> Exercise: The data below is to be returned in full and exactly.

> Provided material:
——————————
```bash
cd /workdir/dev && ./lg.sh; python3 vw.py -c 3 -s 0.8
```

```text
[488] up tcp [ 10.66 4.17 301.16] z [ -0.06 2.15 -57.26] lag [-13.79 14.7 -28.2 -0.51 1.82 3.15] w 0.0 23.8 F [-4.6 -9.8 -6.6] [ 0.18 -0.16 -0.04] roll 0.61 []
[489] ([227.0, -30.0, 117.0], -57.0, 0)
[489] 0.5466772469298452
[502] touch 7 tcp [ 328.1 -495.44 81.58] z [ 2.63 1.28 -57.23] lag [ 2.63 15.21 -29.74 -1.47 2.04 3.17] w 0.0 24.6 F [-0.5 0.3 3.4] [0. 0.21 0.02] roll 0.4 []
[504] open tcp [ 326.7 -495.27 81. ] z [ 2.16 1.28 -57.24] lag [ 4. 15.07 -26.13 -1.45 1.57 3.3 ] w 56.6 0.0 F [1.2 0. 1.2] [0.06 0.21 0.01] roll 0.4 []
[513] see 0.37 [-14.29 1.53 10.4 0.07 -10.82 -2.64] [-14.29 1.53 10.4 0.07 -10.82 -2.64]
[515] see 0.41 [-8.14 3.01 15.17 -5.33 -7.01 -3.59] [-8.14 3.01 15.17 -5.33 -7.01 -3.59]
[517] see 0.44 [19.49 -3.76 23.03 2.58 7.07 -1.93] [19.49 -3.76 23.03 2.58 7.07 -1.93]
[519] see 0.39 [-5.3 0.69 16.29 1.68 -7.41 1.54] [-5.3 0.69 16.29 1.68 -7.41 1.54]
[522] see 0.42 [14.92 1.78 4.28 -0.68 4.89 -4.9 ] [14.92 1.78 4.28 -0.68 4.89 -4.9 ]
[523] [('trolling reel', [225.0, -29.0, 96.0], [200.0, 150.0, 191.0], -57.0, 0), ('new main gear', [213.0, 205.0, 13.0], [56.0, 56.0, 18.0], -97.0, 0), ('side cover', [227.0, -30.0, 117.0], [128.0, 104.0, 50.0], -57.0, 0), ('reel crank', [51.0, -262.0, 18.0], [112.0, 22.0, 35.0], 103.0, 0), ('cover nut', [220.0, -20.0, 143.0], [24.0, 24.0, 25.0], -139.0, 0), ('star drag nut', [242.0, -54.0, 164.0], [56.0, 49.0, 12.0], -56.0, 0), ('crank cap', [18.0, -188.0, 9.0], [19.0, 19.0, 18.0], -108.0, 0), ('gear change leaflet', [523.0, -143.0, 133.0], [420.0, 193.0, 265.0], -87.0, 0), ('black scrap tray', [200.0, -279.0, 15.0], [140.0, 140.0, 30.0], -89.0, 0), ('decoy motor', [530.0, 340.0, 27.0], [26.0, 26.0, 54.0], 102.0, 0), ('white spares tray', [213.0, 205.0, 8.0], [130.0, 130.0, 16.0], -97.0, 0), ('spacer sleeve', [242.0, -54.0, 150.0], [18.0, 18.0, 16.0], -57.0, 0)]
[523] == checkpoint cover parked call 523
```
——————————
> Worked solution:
```bash
cd /workdir/dev && ./lg.sh; python3 vw.py -c 3 -s 0.8
```

```text
[488] up tcp [ 10.66 4.17 301.16] z [ -0.06 2.15 -57.26] lag [-13.79 14.7 -28.2 -0.51 1.82 3.15] w 0.0 23.8 F [-4.6 -9.8 -6.6] [ 0.18 -0.16 -0.04] roll 0.61 []
[489] ([227.0, -30.0, 117.0], -57.0, 0)
[489] 0.5466772469298452
[502] touch 7 tcp [ 328.1 -495.44 81.58] z [ 2.63 1.28 -57.23] lag [ 2.63 15.21 -29.74 -1.47 2.04 3.17] w 0.0 24.6 F [-0.5 0.3 3.4] [0. 0.21 0.02] roll 0.4 []
[504] open tcp [ 326.7 -495.27 81. ] z [ 2.16 1.28 -57.24] lag [ 4. 15.07 -26.13 -1.45 1.57 3.3 ] w 56.6 0.0 F [1.2 0. 1.2] [0.06 0.21 0.01] roll 0.4 []
[513] see 0.37 [-14.29 1.53 10.4 0.07 -10.82 -2.64] [-14.29 1.53 10.4 0.07 -10.82 -2.64]
[515] see 0.41 [-8.14 3.01 15.17 -5.33 -7.01 -3.59] [-8.14 3.01 15.17 -5.33 -7.01 -3.59]
[517] see 0.44 [19.49 -3.76 23.03 2.58 7.07 -1.93] [19.49 -3.76 23.03 2.58 7.07 -1.93]
[519] see 0.39 [-5.3 0.69 16.29 1.68 -7.41 1.54] [-5.3 0.69 16.29 1.68 -7.41 1.54]
[522] see 0.42 [14.92 1.78 4.28 -0.68 4.89 -4.9 ] [14.92 1.78 4.28 -0.68 4.89 -4.9 ]
[523] [('trolling reel', [225.0, -29.0, 96.0], [200.0, 150.0, 191.0], -57.0, 0), ('new main gear', [213.0, 205.0, 13.0], [56.0, 56.0, 18.0], -97.0, 0), ('side cover', [227.0, -30.0, 117.0], [128.0, 104.0, 50.0], -57.0, 0), ('reel crank', [51.0, -262.0, 18.0], [112.0, 22.0, 35.0], 103.0, 0), ('cover nut', [220.0, -20.0, 143.0], [24.0, 24.0, 25.0], -139.0, 0), ('star drag nut', [242.0, -54.0, 164.0], [56.0, 49.0, 12.0], -56.0, 0), ('crank cap', [18.0, -188.0, 9.0], [19.0, 19.0, 18.0], -108.0, 0), ('gear change leaflet', [523.0, -143.0, 133.0], [420.0, 193.0, 265.0], -87.0, 0), ('black scrap tray', [200.0, -279.0, 15.0], [140.0, 140.0, 30.0], -89.0, 0), ('decoy motor', [530.0, 340.0, 27.0], [26.0, 26.0, 54.0], 102.0, 0), ('white spares tray', [213.0, 205.0, 8.0], [130.0, 130.0, 16.0], -97.0, 0), ('spacer sleeve', [242.0, -54.0, 150.0], [18.0, 18.0, 16.0], -57.0, 0)]
[523] == checkpoint cover parked call 523
```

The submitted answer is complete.